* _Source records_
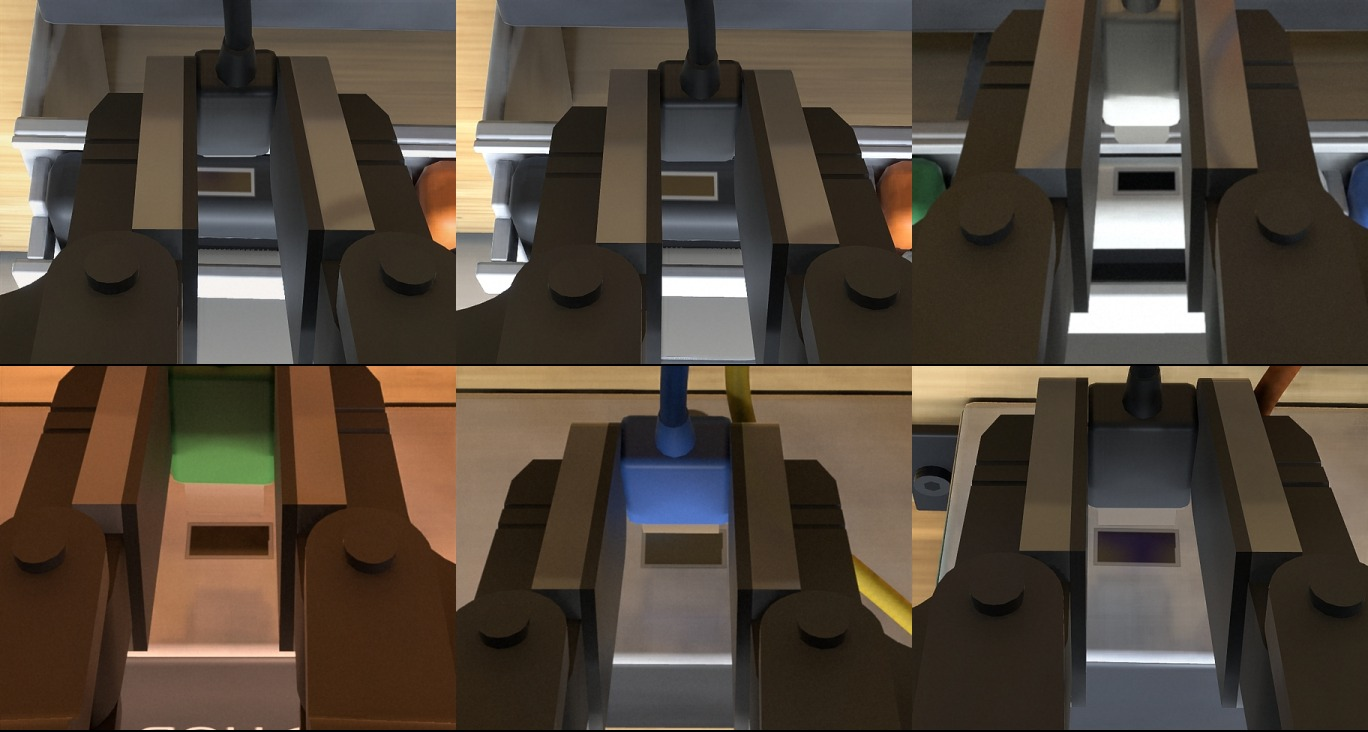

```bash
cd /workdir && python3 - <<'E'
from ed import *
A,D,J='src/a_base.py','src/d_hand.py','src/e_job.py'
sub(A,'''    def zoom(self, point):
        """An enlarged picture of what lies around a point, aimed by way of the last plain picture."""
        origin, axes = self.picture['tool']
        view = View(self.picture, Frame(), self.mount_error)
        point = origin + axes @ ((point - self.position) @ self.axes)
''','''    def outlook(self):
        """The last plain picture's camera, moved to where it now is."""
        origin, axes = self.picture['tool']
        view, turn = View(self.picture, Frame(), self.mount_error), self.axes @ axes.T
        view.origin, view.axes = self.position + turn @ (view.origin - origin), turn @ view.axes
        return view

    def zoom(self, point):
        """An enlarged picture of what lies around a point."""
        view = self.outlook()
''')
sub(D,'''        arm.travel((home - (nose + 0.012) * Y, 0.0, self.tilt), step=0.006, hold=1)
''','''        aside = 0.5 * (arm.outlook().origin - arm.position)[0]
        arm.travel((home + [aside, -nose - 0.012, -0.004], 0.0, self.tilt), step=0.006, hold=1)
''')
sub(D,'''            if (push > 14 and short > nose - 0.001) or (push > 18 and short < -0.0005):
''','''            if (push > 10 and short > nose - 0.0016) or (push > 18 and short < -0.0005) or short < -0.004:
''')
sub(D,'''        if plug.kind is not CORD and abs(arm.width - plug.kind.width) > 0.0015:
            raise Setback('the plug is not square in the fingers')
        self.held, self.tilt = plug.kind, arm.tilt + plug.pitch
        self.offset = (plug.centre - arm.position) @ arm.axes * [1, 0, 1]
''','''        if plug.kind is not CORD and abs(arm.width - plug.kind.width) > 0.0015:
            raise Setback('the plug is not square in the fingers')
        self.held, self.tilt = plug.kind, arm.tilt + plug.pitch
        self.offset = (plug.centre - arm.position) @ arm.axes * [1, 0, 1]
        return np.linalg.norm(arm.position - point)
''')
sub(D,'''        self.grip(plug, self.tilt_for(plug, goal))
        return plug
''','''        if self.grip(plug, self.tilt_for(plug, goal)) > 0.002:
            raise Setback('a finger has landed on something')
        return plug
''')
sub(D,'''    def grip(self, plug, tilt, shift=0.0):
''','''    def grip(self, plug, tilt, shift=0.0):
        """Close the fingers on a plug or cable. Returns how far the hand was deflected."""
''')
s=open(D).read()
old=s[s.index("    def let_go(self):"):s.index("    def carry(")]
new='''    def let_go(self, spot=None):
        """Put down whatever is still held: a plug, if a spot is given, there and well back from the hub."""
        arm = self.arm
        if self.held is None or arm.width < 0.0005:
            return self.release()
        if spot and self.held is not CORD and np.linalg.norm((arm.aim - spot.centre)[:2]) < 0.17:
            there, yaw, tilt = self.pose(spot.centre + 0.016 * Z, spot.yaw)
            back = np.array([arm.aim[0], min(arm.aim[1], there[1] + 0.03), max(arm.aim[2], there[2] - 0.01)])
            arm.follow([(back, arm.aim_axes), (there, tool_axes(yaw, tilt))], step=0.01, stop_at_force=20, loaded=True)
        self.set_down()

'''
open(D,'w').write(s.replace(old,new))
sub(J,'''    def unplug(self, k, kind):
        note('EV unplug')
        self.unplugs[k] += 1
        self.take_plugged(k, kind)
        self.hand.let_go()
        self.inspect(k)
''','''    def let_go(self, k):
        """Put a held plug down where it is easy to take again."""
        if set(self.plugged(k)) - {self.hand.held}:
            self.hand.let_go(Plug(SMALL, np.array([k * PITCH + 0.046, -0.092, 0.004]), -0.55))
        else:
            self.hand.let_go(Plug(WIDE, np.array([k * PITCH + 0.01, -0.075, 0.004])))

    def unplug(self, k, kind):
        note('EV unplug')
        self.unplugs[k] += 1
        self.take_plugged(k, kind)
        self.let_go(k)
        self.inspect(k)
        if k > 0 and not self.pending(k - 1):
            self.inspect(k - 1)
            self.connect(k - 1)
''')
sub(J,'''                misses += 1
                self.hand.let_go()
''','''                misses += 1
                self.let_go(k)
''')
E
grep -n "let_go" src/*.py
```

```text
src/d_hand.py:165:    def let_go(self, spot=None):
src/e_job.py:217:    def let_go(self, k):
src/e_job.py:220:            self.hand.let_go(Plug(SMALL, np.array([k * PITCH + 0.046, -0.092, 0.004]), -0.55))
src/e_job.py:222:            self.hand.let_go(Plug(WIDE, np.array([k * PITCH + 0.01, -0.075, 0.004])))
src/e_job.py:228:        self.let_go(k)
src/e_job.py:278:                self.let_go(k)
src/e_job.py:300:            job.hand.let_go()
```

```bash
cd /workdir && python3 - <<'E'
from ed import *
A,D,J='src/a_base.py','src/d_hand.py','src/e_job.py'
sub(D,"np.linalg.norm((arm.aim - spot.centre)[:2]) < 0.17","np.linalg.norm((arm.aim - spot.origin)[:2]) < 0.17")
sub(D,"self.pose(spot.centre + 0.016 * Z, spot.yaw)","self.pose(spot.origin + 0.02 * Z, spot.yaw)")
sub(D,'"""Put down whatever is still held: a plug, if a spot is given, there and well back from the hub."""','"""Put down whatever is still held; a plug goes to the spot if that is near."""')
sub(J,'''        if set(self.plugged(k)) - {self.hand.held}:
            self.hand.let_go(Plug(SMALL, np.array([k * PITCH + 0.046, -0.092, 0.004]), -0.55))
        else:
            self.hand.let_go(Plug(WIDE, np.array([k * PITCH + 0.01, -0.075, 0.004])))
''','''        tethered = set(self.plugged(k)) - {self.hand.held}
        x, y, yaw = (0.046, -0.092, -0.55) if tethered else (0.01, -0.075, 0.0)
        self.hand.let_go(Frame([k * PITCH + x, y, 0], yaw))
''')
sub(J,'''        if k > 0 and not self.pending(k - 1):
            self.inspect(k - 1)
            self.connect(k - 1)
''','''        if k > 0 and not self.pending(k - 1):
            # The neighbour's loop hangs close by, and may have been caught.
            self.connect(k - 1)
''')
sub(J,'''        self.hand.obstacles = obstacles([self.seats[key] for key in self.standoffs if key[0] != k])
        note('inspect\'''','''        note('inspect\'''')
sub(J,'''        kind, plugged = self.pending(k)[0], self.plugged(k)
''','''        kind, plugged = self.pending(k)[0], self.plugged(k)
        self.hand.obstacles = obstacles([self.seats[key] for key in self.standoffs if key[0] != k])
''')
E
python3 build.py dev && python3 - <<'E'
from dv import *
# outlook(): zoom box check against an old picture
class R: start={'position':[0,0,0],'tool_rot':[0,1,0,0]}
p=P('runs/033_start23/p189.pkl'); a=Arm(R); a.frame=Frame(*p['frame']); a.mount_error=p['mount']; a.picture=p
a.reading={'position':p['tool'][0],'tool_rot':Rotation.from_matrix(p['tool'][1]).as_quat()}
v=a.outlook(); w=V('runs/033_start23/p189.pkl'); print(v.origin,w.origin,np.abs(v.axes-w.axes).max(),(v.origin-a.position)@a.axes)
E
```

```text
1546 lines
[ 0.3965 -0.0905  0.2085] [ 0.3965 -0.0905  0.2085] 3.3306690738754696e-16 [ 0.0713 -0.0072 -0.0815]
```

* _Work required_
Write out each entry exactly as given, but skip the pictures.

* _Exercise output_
```bash
cd /workdir && python3 - <<'E'
from ed import *
A,D,J='src/a_base.py','src/d_hand.py','src/e_job.py'
sub(A,'''    def zoom(self, point):
        """An enlarged picture of what lies around a point, aimed by way of the last plain picture."""
        origin, axes = self.picture['tool']
        view = View(self.picture, Frame(), self.mount_error)
        point = origin + axes @ ((point - self.position) @ self.axes)
''','''    def outlook(self):
        """The last plain picture's camera, moved to where it now is."""
        origin, axes = self.picture['tool']
        view, turn = View(self.picture, Frame(), self.mount_error), self.axes @ axes.T
        view.origin, view.axes = self.position + turn @ (view.origin - origin), turn @ view.axes
        return view

    def zoom(self, point):
        """An enlarged picture of what lies around a point."""
        view = self.outlook()
''')
sub(D,'''        arm.travel((home - (nose + 0.012) * Y, 0.0, self.tilt), step=0.006, hold=1)
''','''        aside = 0.5 * (arm.outlook().origin - arm.position)[0]
        arm.travel((home + [aside, -nose - 0.012, -0.004], 0.0, self.tilt), step=0.006, hold=1)
''')
sub(D,'''            if (push > 14 and short > nose - 0.001) or (push > 18 and short < -0.0005):
''','''            if (push > 10 and short > nose - 0.0016) or (push > 18 and short < -0.0005) or short < -0.004:
''')
sub(D,'''        if plug.kind is not CORD and abs(arm.width - plug.kind.width) > 0.0015:
            raise Setback('the plug is not square in the fingers')
        self.held, self.tilt = plug.kind, arm.tilt + plug.pitch
        self.offset = (plug.centre - arm.position) @ arm.axes * [1, 0, 1]
''','''        if plug.kind is not CORD and abs(arm.width - plug.kind.width) > 0.0015:
            raise Setback('the plug is not square in the fingers')
        self.held, self.tilt = plug.kind, arm.tilt + plug.pitch
        self.offset = (plug.centre - arm.position) @ arm.axes * [1, 0, 1]
        return np.linalg.norm(arm.position - point)
''')
sub(D,'''        self.grip(plug, self.tilt_for(plug, goal))
        return plug
''','''        if self.grip(plug, self.tilt_for(plug, goal)) > 0.002:
            raise Setback('a finger has landed on something')
        return plug
''')
sub(D,'''    def grip(self, plug, tilt, shift=0.0):
''','''    def grip(self, plug, tilt, shift=0.0):
        """Close the fingers on a plug or cable. Returns how far the hand was deflected."""
''')
s=open(D).read()
old=s[s.index("    def let_go(self):"):s.index("    def carry(")]
new='''    def let_go(self, spot=None):
        """Put down whatever is still held: a plug, if a spot is given, there and well back from the hub."""
        arm = self.arm
        if self.held is None or arm.width < 0.0005:
            return self.release()
        if spot and self.held is not CORD and np.linalg.norm((arm.aim - spot.centre)[:2]) < 0.17:
            there, yaw, tilt = self.pose(spot.centre + 0.016 * Z, spot.yaw)
            back = np.array([arm.aim[0], min(arm.aim[1], there[1] + 0.03), max(arm.aim[2], there[2] - 0.01)])
            arm.follow([(back, arm.aim_axes), (there, tool_axes(yaw, tilt))], step=0.01, stop_at_force=20, loaded=True)
        self.set_down()

'''
open(D,'w').write(s.replace(old,new))
sub(J,'''    def unplug(self, k, kind):
        note('EV unplug')
        self.unplugs[k] += 1
        self.take_plugged(k, kind)
        self.hand.let_go()
        self.inspect(k)
''','''    def let_go(self, k):
        """Put a held plug down where it is easy to take again."""
        if set(self.plugged(k)) - {self.hand.held}:
            self.hand.let_go(Plug(SMALL, np.array([k * PITCH + 0.046, -0.092, 0.004]), -0.55))
        else:
            self.hand.let_go(Plug(WIDE, np.array([k * PITCH + 0.01, -0.075, 0.004])))

    def unplug(self, k, kind):
        note('EV unplug')
        self.unplugs[k] += 1
        self.take_plugged(k, kind)
        self.let_go(k)
        self.inspect(k)
        if k > 0 and not self.pending(k - 1):
            self.inspect(k - 1)
            self.connect(k - 1)
''')
sub(J,'''                misses += 1
                self.hand.let_go()
''','''                misses += 1
                self.let_go(k)
''')
E
grep -n "let_go" src/*.py
```

```text
src/d_hand.py:165:    def let_go(self, spot=None):
src/e_job.py:217:    def let_go(self, k):
src/e_job.py:220:            self.hand.let_go(Plug(SMALL, np.array([k * PITCH + 0.046, -0.092, 0.004]), -0.55))
src/e_job.py:222:            self.hand.let_go(Plug(WIDE, np.array([k * PITCH + 0.01, -0.075, 0.004])))
src/e_job.py:228:        self.let_go(k)
src/e_job.py:278:                self.let_go(k)
src/e_job.py:300:            job.hand.let_go()
```

```bash
cd /workdir && python3 - <<'E'
from ed import *
A,D,J='src/a_base.py','src/d_hand.py','src/e_job.py'
sub(D,"np.linalg.norm((arm.aim - spot.centre)[:2]) < 0.17","np.linalg.norm((arm.aim - spot.origin)[:2]) < 0.17")
sub(D,"self.pose(spot.centre + 0.016 * Z, spot.yaw)","self.pose(spot.origin + 0.02 * Z, spot.yaw)")
sub(D,'"""Put down whatever is still held: a plug, if a spot is given, there and well back from the hub."""','"""Put down whatever is still held; a plug goes to the spot if that is near."""')
sub(J,'''        if set(self.plugged(k)) - {self.hand.held}:
            self.hand.let_go(Plug(SMALL, np.array([k * PITCH + 0.046, -0.092, 0.004]), -0.55))
        else:
            self.hand.let_go(Plug(WIDE, np.array([k * PITCH + 0.01, -0.075, 0.004])))
''','''        tethered = set(self.plugged(k)) - {self.hand.held}
        x, y, yaw = (0.046, -0.092, -0.55) if tethered else (0.01, -0.075, 0.0)
        self.hand.let_go(Frame([k * PITCH + x, y, 0], yaw))
''')
sub(J,'''        if k > 0 and not self.pending(k - 1):
            self.inspect(k - 1)
            self.connect(k - 1)
''','''        if k > 0 and not self.pending(k - 1):
            # The neighbour's loop hangs close by, and may have been caught.
            self.connect(k - 1)
''')
sub(J,'''        self.hand.obstacles = obstacles([self.seats[key] for key in self.standoffs if key[0] != k])
        note('inspect\'''','''        note('inspect\'''')
sub(J,'''        kind, plugged = self.pending(k)[0], self.plugged(k)
''','''        kind, plugged = self.pending(k)[0], self.plugged(k)
        self.hand.obstacles = obstacles([self.seats[key] for key in self.standoffs if key[0] != k])
''')
E
python3 build.py dev && python3 - <<'E'
from dv import *
# outlook(): zoom box check against an old picture
class R: start={'position':[0,0,0],'tool_rot':[0,1,0,0]}
p=P('runs/033_start23/p189.pkl'); a=Arm(R); a.frame=Frame(*p['frame']); a.mount_error=p['mount']; a.picture=p
a.reading={'position':p['tool'][0],'tool_rot':Rotation.from_matrix(p['tool'][1]).as_quat()}
v=a.outlook(); w=V('runs/033_start23/p189.pkl'); print(v.origin,w.origin,np.abs(v.axes-w.axes).max(),(v.origin-a.position)@a.axes)
E
```

```text
1546 lines
[ 0.3965 -0.0905  0.2085] [ 0.3965 -0.0905  0.2085] 3.3306690738754696e-16 [ 0.0713 -0.0072 -0.0815]
```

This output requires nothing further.